Friday, June 26, 2009

Jerry Brown Sues Pleasanton About Housing Cap

This is very interesting. I've been calling for him to sue Bay Area cities for homebuilding restrictions, ever since the AG sued Stockton for having too much growth and sprawl in their plan. The cause of rapid development in San Joaquin County was the lack of housing development in places like Pleasanton.

I don't really believe in the general idea of the AG filing suit about local General Plans. However, if this is the approach the state is going to take, he should have sued Pleasanton long before Stockton. Better late than never.

From the AG's office:


"Pleasanton's draconian and illegal limit on new housing forces people to commute long distances, adding to the bumper-to-bumper traffic along 580 and 680 and increasing dangerous air pollution," Brown said. "It's time for Pleasanton to balance its housing and its jobs and take full advantage of its underutilized land and proximity to BART."

If Pleasanton continues to enforce its housing cap, the consequences for the region include: - Increased traffic congestion and longer commute times. Interstate 580 has some of the longest commute times in the region, with evening eastbound commuters delayed 7,410 hours and morning westbound commuters delayed 5,120 hours in 2007. - Urban sprawl. Communities outside of Pleasanton will continue to lose farmland and open space to accommodate Pleasanton's workers. These communities will have to build more schools, fire and police stations to keep up with anticipated growth.

4 comments:

  1. The state is severly pushing higher densities in the name of the environment. The arguments sound good, but they are predicated on many assumptions that don't hold true in the real world (in my opinion).

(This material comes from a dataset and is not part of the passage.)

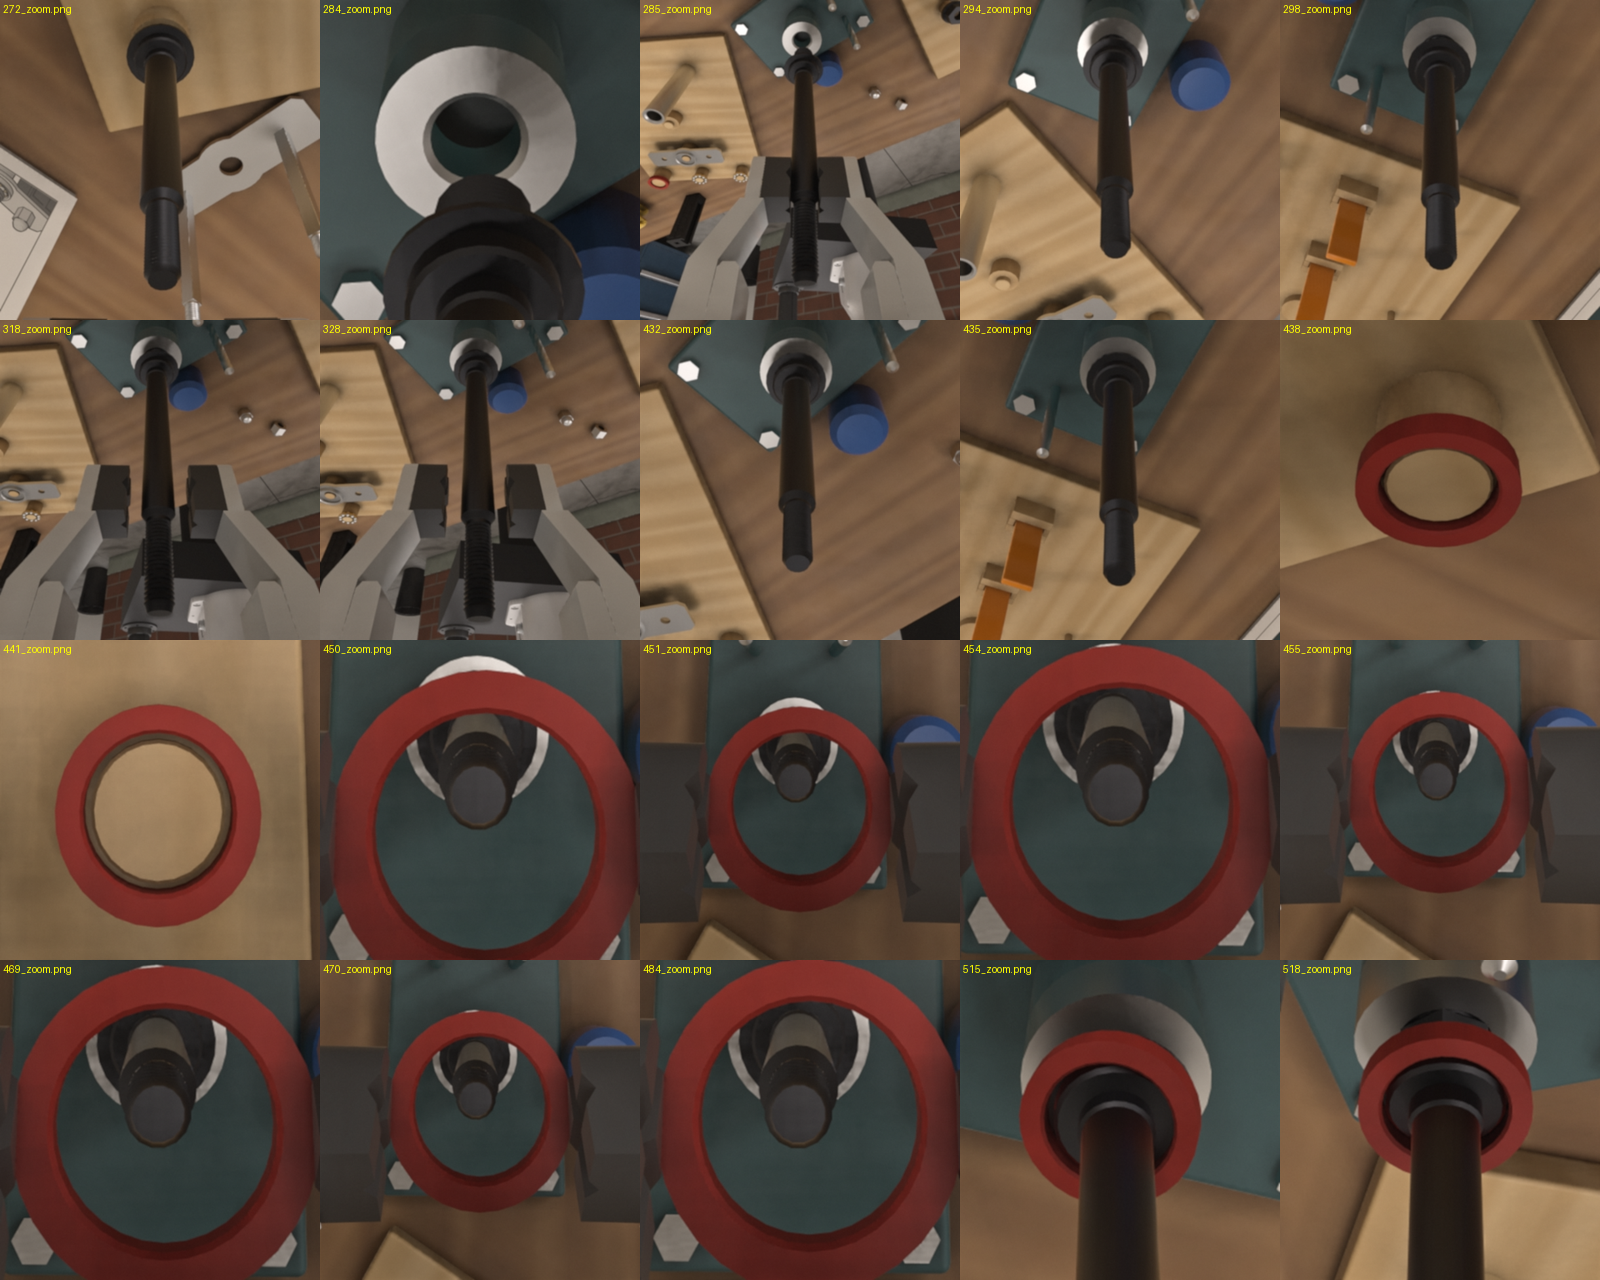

    Let's take this specific example of Pleasanton. If Pleasanton does not have enough housing for it's workforce, it sounds like increasing local housing is the answer to traffic. Well, this solution works only if two conditions are met: a) greenspace is actually preserved and not developed at some later date. Are these guarantees in place? b) the people who move into this new housing actually commit to working in Pleasanton, and they move when they stop working in Pleasanton.

    I assert both of these assumptions do not hold true in the real world.

    a) Unless the cities buy up the green space to be preserved, then the green space is privately owned.. and the owners may assert their rights to develop at a later date. Property rights issues. This happened in San Diego where high density happened downtown, and remaining greenspace was also developed, and traffic got way worse simply because there were more people in the region.

    b) It is likely that people will live in the new Pleasanton housing, but work somewhere else. Sure, some people who work in P will buy the new digs in P, but many will buy in P because it's a nice town.. and they'll work somewhere else. If their new work is not at a BART stop, they'll get on the freeway anyway.

    This also happened in San Diego, where many people wanted to live in a downtown urban setting, but they worked in north county. So after the condos were built, downtown bound traffic was virtually unchanged, but outbound traffic became a nightmare. Plus this assumption that people will work, play, shop, live near their transit village just doesn't pan out. Some trips are averted, but these people still go places in their cars. The result: worse traffic, worse pollution, increased strain on infrastructure (utilities, water, refuse), decreased quality of life.

    Pleasanton should make a concerted effort to place any new commercial development near the BART, so that workers can easily take a short trip from their home wherever to their local BART, then BART into Pleasanton.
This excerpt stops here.